Гвазава был знаком с Фаиной три года. Когда они познакомились, ей едва исполнилось семнадцать и она только что окончила школу. Окончить школу – это еще не начать жить. А Гвазава, можно сказать, спас ее от неминуемой смерти, а может, что еще хуже, и от физического уродства. Он, Гвазава, стоял на перекрестке. День был такой хороший, девушек вокруг море. Стоял, смотрел и ждал, когда загорится зеленый свет. А тогда все можно. Савве нравился зеленый свет. Понятно, с Кавказа человек. Мимо него на тротуар стремительно шагнула женщина. Ай-я-яй! Неосторожно как! На нее неслась машина. Большая машина, серьезная. Раз, и всмятку! Если бы наскочила. Но Савва, спрашивается, на что? Савва протянул руку помощи (скорее всего машинально), схватил женщину за запястье и сильно дернул к себе. Женщина упала к нему на грудь. Мимо пронеслась «волжанка», затормозила, завизжала, развернулась, из нее выскочил, ругаясь, водитель.

– Иди, иди, гуляй, – сказал ему Гвазава. – Видишь, женщина.

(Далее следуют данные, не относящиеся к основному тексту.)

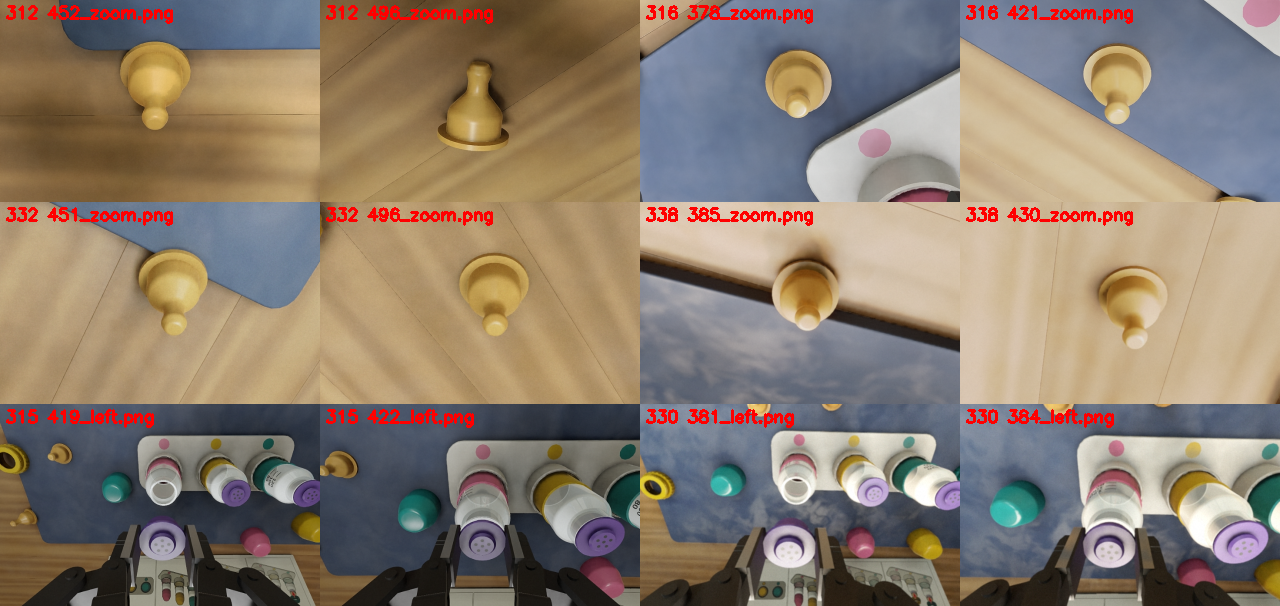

Девушка молча и с любопытством глядела Савве в глаза. Савва держал свои руки на ее обнаженных плечах и почувствовал, как по ним прошла дрожь. Девушка была ослепительно хороша. И не тем хороша, чем просто женщина хороша, а другим хороша, чего в той просто нет.

Она не сказала ни слова, только так поглядела на Гвазаву, что у того сердце стало колотиться в груди, как бешеное, повернулась и пошла своей дорогой. Савва остолбенело глядел ей вслед. На той стороне девушка оглянулась и исчезла в толпе. Савва пошел на красный свет и едва не угодил под «запорожец».